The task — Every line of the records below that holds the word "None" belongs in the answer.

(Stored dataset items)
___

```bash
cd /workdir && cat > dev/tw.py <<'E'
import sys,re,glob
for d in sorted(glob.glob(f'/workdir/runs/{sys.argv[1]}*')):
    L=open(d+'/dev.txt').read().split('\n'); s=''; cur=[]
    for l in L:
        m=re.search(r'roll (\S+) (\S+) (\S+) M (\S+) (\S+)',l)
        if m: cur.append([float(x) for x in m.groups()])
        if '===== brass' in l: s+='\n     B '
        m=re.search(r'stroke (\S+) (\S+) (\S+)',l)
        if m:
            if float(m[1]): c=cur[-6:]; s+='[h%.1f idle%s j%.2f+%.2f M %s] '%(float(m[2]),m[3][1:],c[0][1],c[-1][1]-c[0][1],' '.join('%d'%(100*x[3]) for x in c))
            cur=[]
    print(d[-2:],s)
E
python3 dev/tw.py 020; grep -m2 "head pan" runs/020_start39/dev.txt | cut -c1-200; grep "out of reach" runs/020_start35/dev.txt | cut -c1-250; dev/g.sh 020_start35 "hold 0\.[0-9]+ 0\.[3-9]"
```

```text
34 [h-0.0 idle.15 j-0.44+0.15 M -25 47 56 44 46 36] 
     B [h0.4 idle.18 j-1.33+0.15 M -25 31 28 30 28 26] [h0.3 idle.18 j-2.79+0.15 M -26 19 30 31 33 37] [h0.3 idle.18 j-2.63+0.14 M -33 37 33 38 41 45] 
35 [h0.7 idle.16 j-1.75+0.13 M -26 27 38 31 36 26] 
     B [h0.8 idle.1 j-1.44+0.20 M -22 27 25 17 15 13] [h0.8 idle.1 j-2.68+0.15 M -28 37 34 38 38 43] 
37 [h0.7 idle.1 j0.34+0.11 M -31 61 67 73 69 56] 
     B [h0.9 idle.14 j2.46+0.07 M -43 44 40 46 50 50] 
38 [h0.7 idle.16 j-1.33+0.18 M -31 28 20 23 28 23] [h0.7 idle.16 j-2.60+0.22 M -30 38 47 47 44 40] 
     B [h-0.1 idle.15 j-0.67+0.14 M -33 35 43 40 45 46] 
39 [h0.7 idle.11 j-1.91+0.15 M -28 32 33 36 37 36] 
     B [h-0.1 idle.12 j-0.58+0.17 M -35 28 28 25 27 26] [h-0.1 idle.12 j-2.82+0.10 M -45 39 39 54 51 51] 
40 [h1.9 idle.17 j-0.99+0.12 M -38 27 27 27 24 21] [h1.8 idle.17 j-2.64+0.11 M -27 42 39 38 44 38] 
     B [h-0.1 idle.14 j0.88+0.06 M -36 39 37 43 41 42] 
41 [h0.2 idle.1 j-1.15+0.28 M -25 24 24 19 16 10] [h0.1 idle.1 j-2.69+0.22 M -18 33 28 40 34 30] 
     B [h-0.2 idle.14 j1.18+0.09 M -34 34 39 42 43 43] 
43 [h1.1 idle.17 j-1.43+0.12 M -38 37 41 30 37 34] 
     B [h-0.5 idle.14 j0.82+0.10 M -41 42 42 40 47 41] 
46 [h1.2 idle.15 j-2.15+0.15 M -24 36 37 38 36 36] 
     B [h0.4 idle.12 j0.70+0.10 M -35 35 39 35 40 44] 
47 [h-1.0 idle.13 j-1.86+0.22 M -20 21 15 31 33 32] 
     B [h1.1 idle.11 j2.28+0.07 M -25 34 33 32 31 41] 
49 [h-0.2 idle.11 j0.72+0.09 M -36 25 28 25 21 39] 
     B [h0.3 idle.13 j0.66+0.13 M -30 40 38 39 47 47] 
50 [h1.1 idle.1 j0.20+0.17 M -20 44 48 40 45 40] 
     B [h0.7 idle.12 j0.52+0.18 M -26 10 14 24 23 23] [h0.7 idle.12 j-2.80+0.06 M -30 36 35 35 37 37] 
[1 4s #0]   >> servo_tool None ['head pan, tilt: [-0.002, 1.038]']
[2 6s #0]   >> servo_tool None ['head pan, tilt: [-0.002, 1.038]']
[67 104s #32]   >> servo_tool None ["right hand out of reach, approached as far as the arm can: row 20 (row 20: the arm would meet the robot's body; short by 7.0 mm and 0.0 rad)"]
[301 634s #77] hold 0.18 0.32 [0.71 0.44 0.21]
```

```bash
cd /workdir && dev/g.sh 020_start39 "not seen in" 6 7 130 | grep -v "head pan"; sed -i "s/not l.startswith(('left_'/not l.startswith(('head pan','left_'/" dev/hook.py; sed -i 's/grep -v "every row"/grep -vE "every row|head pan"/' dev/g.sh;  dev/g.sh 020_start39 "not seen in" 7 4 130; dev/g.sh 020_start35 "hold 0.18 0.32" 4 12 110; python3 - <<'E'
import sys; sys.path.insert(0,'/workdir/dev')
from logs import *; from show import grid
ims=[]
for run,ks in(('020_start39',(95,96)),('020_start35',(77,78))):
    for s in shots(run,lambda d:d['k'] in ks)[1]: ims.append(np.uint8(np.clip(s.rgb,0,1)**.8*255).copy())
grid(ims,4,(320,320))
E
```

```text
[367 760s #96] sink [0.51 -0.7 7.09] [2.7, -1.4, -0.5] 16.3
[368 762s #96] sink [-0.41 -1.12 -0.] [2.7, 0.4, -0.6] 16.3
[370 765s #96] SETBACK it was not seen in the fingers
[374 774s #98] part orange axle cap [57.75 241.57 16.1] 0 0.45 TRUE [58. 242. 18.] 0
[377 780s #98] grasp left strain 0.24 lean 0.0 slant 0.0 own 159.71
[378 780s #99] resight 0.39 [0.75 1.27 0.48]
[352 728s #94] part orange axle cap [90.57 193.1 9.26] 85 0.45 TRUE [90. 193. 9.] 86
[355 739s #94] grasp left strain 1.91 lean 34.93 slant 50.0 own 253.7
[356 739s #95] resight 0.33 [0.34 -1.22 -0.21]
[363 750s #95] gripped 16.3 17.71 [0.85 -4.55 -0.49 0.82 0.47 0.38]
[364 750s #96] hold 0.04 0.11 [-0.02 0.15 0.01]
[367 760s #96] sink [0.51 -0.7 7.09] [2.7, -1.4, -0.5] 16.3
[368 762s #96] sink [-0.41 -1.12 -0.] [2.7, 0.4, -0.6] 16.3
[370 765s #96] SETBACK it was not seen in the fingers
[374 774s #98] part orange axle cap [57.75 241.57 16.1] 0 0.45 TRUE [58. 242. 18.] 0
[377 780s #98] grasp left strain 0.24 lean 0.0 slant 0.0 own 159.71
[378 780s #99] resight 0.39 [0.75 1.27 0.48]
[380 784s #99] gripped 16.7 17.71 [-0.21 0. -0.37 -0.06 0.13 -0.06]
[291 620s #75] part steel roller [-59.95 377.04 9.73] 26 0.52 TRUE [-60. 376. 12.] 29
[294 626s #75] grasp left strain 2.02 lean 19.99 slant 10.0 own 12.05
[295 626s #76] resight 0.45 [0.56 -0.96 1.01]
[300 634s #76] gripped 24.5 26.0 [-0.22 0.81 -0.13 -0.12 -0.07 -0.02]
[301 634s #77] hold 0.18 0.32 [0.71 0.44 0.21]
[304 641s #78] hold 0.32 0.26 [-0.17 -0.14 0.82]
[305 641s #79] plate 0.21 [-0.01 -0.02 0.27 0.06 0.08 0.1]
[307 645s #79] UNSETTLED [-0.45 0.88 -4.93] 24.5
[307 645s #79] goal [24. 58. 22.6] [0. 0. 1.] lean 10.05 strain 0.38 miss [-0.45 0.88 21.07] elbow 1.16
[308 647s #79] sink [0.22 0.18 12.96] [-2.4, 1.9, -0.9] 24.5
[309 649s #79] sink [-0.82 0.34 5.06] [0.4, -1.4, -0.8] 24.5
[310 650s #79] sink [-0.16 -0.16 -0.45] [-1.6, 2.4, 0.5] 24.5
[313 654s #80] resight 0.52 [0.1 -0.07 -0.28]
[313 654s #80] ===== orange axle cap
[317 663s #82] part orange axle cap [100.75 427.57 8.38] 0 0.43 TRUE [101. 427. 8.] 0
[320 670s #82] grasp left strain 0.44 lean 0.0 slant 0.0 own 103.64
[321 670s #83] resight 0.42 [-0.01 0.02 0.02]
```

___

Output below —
[1 4s #0]   >> servo_tool None ['head pan, tilt: [-0.002, 1.038]']
[2 6s #0]   >> servo_tool None ['head pan, tilt: [-0.002, 1.038]']
[67 104s #32]   >> servo_tool None ["right hand out of reach, approached as far as the arm can: row 20 (row 20: the arm would meet the robot's body; short by 7.0 mm and 0.0 rad)"]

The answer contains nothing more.